今月21日、たった16日間の会期しかなかった臨時国会が閉会したが、このわずかな会期中、この国が重大な危機的状況に追い詰められていることがあらためて可視化された。それは、安倍政権や菅政権では動かなかった憲法改正が、いよいよ数の力によって強引に進められようとしている、という危機だ。
臨時国会では予算審議中にもかかわらず異例となる憲法審査会が開催されたが、臨時国会閉会を受けて21日におこなわれた会見で岸田文雄首相は、憲法審査会がおこなわれたことを踏まえて「通常国会ではさらに議論が深まることを心から期待する」と発言。さらに同日、岸田首相は自民党「憲法改正実現本部」の会合に出席したが、この場で安倍晋三・元首相と麻生太郎・自民党副総裁らが同本部の最高顧問に就任。改憲に向けて地方組織に実現本部を設置する方針を決定し、本部長である古屋圭司・元拉致問題相は「(衆参両院の)憲法審査会でしっかり審議せざるを得ない環境(づくり)を党をあげてやっていこう」と発破をかけた。

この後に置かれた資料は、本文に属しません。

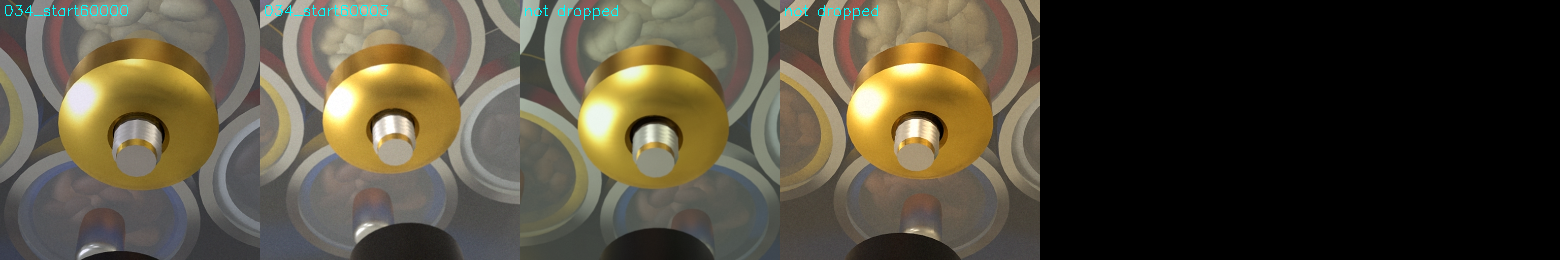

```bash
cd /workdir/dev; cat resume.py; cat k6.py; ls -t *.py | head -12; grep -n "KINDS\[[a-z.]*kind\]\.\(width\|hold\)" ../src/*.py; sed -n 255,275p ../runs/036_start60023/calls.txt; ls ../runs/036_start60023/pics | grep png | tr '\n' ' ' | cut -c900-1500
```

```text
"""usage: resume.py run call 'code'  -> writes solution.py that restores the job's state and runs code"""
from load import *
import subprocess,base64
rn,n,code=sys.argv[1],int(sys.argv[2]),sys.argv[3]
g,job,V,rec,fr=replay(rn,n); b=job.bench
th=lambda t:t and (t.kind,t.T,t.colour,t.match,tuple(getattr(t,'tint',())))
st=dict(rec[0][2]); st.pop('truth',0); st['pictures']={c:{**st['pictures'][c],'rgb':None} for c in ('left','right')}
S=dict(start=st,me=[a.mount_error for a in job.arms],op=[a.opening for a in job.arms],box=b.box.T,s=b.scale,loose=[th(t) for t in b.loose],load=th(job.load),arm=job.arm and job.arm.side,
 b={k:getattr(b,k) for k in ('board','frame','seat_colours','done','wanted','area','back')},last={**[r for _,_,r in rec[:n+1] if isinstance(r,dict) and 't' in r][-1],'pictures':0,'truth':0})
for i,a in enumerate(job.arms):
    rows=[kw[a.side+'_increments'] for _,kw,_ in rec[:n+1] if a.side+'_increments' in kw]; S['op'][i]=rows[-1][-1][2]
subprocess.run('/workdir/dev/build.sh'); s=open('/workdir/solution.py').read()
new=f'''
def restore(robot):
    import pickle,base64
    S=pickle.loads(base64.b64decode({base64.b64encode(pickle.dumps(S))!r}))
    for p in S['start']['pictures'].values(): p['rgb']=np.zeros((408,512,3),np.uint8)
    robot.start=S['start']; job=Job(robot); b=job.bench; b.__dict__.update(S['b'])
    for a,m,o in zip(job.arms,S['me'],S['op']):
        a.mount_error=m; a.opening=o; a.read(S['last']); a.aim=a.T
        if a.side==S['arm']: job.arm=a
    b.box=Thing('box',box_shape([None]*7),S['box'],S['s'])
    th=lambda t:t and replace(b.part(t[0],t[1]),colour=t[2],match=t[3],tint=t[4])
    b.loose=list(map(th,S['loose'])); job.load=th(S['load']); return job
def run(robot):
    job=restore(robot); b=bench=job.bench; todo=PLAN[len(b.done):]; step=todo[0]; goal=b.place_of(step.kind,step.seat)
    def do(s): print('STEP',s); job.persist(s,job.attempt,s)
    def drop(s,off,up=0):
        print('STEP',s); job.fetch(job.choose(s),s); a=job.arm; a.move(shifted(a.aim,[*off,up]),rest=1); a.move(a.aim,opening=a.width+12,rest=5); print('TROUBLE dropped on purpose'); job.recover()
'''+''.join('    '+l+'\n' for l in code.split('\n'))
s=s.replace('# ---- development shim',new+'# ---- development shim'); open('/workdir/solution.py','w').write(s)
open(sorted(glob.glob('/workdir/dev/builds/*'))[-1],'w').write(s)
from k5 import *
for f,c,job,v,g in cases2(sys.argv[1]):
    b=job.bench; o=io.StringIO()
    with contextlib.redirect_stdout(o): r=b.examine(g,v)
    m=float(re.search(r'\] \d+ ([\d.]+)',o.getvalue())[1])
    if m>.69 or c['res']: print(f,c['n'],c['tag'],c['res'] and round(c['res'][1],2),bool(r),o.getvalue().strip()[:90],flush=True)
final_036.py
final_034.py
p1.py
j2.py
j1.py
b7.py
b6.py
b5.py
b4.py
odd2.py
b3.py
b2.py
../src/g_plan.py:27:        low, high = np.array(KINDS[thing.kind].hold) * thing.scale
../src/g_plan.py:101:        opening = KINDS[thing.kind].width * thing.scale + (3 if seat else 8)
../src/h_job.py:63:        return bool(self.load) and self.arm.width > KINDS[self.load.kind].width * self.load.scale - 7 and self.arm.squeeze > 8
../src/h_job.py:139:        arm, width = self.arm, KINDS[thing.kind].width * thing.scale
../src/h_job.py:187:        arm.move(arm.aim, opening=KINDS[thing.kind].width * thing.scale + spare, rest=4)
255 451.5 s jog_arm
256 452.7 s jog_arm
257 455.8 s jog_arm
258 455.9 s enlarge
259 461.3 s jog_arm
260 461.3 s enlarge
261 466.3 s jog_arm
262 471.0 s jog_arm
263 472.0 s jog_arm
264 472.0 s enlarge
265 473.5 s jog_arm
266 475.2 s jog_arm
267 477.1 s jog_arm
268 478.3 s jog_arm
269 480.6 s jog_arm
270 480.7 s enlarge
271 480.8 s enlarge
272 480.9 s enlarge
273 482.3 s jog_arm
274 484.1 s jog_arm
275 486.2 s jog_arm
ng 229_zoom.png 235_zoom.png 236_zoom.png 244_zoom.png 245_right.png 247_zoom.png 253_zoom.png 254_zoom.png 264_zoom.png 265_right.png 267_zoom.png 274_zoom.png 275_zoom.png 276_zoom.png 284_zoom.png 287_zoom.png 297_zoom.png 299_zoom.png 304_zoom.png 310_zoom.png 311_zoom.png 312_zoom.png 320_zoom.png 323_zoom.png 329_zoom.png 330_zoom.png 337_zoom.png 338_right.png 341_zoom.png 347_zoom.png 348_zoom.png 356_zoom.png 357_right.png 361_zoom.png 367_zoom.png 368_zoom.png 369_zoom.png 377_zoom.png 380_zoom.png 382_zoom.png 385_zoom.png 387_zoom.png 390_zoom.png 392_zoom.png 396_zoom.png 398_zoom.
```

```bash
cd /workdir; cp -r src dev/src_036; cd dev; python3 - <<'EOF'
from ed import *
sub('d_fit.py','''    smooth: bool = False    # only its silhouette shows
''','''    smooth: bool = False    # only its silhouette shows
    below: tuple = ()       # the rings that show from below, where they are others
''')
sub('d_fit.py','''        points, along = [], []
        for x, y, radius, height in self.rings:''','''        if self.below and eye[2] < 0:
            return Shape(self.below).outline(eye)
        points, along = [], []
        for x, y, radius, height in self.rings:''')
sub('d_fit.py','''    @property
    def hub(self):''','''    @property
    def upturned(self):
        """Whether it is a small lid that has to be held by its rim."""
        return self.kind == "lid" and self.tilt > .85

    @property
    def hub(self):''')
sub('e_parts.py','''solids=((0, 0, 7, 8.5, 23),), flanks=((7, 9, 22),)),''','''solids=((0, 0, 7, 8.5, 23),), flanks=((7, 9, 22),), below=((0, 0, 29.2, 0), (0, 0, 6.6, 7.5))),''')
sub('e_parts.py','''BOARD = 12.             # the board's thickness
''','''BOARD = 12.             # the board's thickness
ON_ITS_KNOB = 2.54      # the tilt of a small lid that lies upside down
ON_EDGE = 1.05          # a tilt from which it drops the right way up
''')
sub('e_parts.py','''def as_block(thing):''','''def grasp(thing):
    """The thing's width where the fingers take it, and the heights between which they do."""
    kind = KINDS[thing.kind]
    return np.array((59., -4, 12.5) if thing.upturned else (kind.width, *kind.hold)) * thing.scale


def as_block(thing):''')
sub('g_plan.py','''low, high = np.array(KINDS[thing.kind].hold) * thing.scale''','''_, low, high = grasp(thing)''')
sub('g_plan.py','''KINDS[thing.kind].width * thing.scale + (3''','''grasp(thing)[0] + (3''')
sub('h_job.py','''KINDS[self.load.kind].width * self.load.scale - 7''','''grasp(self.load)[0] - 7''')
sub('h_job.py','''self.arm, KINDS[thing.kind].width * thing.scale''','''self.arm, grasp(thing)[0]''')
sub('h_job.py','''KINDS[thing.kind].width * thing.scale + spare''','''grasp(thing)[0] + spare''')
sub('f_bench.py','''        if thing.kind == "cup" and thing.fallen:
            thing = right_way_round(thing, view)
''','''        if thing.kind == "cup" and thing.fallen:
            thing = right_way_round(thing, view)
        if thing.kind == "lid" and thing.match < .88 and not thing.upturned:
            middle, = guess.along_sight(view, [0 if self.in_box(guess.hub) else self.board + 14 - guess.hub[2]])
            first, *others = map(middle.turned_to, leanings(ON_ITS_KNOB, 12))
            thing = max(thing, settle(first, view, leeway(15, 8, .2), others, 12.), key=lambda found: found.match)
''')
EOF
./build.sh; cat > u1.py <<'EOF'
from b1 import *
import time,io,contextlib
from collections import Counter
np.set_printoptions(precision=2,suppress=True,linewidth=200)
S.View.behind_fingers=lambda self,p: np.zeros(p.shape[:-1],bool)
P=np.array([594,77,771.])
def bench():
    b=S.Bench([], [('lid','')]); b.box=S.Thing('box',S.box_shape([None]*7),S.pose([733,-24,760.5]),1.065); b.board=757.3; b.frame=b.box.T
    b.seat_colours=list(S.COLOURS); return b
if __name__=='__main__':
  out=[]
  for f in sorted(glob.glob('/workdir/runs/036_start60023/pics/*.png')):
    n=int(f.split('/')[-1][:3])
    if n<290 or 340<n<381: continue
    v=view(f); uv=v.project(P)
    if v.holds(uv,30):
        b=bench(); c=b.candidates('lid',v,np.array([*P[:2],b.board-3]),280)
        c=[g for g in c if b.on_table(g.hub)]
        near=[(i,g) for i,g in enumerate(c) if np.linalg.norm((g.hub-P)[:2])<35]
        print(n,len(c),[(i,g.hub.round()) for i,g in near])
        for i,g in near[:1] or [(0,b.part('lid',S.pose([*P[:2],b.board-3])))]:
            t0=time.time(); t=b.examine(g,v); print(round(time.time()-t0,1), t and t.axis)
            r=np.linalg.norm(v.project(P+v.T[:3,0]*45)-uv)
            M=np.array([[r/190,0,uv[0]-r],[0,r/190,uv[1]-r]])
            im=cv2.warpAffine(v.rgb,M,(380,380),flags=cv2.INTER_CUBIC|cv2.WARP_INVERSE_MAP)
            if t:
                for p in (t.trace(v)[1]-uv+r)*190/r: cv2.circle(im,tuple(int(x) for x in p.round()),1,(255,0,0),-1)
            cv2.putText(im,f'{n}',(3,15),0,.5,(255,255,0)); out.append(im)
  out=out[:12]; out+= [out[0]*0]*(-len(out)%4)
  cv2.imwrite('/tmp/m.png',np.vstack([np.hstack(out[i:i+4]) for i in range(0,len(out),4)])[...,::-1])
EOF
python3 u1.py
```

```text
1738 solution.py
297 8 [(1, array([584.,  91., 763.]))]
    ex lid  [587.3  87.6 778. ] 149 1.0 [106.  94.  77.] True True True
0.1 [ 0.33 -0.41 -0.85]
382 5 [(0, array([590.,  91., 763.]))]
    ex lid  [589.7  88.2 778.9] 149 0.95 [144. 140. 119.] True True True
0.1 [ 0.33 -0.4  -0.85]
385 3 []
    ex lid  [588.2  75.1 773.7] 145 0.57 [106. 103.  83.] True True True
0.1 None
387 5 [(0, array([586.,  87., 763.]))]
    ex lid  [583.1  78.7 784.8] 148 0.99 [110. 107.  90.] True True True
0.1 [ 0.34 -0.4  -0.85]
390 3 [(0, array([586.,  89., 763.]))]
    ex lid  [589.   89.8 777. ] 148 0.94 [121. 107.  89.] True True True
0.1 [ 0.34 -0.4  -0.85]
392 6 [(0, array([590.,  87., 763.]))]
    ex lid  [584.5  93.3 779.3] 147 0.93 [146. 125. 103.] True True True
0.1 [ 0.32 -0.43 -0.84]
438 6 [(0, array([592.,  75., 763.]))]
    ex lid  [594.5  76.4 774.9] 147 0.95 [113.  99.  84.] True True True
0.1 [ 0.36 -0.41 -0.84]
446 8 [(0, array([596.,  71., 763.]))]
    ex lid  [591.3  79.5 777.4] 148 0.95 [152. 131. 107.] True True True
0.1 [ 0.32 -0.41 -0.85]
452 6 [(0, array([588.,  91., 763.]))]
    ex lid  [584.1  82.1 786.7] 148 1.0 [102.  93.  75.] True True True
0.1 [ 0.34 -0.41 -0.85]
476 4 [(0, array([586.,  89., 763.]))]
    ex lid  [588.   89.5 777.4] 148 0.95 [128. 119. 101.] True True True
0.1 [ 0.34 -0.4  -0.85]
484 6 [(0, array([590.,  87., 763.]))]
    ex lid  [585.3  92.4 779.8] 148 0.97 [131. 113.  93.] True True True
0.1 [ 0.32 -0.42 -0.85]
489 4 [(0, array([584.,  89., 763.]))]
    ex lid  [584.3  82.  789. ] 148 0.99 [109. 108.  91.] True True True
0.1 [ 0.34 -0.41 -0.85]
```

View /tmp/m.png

あらためて指摘するまでもないが、国会ではコロナ対策や生活困窮者支援など喫緊の課題が山積している。挙げ句、安倍政権時から基幹統計が改ざんされていたという検証・真相追及が必要な重大な問題まで判明した。にもかかわらず、世論もまったく盛り上がっていない憲法改正の議論を進めようというのは優先順位が滅茶苦茶だ。だいたい、2015年に憲法審査会で憲法学者が安保法制を違憲だと指摘すると、自民党はその後、約1年半も憲法審査会を開こうとはしなかった。それを自民党改憲案を押し通すために「しっかり審議せざるを得ない環境をつくろう」などとご都合主義で国会を動かそうとは、はっきり言って言語道断だ。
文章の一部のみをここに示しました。